Andei até ela, me sentindo um Sherlock meio idiota, incapaz de encontrar alguma coisa importante. Abri a mala, de vagar, talvez um monstro pule e me leve para dentro - nada é impossível nesse mundo de loucos. Está vazia, completamente vazia. Com exceção de um cartão esbranquiçado, manchado de sangue e lama. Tudo aqui parece manchado de sangue e lama. Curioso, abri o envelope. 

Por que meu rosto está lá? Por que estampo a foto naquele envelope? Por que? Não há quem possa me responder, sendo assim, segui em frente. 

A casa à frente não é tão diferente de todas as outras: portas abertas, móveis poeirentos, coisas que deveriam ser feitas e foram deixadas pela metade, cheiro de vidas fora de curso e fantasmas vivos que estão mortos. Mas, essa tem algo a mais: sangue. pegadas cravadas na madeira apodrecida, vermelhas e vivas como se tivessem sido feitas ontem. Elas também não combina com nada.

Sigo-as, não há nada pra fazer afinal de contas. 

As manchas seguem até uma porta onde diz "Fique fora, ou sofra as consequências".

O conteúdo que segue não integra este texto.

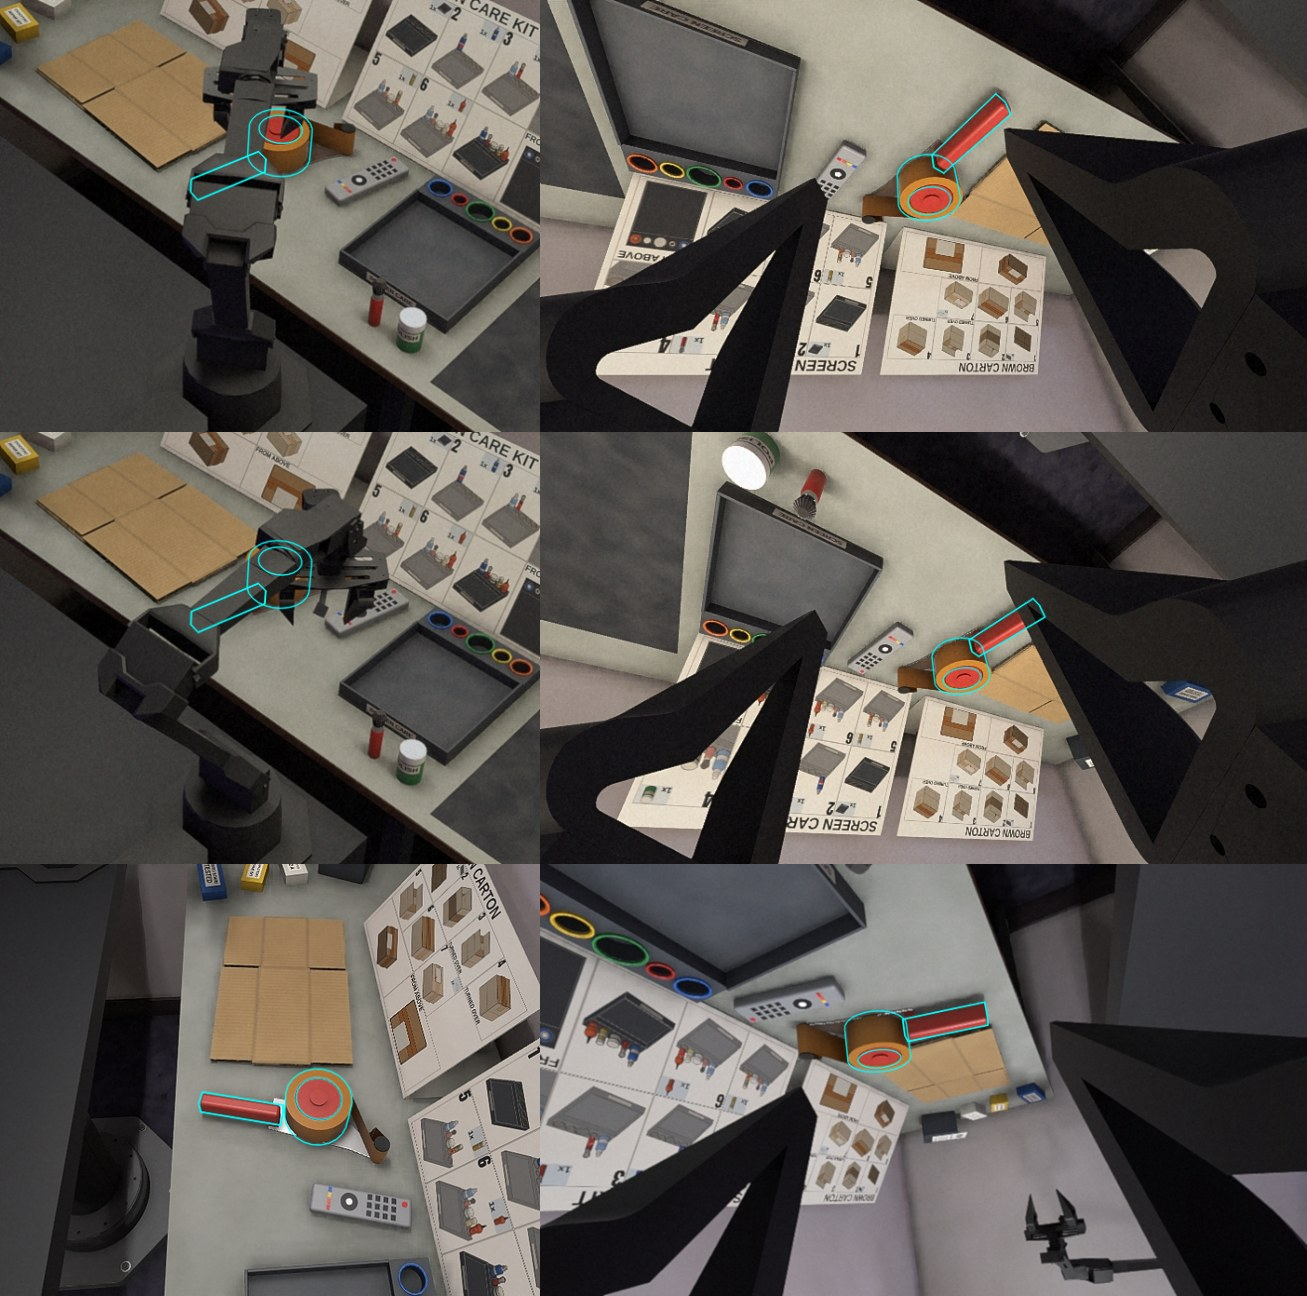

- Ah, senhora porta, eu sou um fantasma - informei, mesmo parecendo idiota informar qualquer coisa para o cartaz numa porta semi-aberta. - Quais seriam as consequências para um fantasma? Voltar a vida? 

Olhei lá dentro, parece um simples quarto de adolescente. Empurrei a porta, mas algo a prendia, tornando difícil minha passagem. Empurrei com um pouco mais de força. 

- Isso seria fácil para qualquer outro fantasma. Claro que seria difícil para - seja o que for que mantinha a porta fechada, escorregou e tombou - m-mim... 

Tropecei para dentro do quarto, caindo de cara numa mancha escarlate e pegajosa. Asas bateram para fora do cômodo e gritaram para todos irem também. Penas negras foram deixadas para trás, embaladas na mesma mancha que eu. 

Me ergui com cautela. Não é como se algum osso pudesse ter sido quebrado ou torcido, mas ainda não me apeguei à esses detalhes. Mal pude me recuperar da primeira queda, mas cai novamente ao ver o que segurava a porta. 

Ali está, curvado e imóvel, manchado e destroçado, olhando para o vazio como se pudesse ver algo lá. A luz criando sombras sob os olhos, atiçando a escuridão que suas olheiras produziram. Sangue em suas roupas, um sapato a menos.

Sentei-me naquele chão egoísta, que roubou o frio todo só para si. Tentando manter a calma, tentando não morrer novamente, tentando entender o que acontecia... 

Ali está, bem à minha frente, eu. Minhas mãos, meu rosto, meu cabelo, meus dedos... Eu, meu próprio corpo... Morto, completamente morto.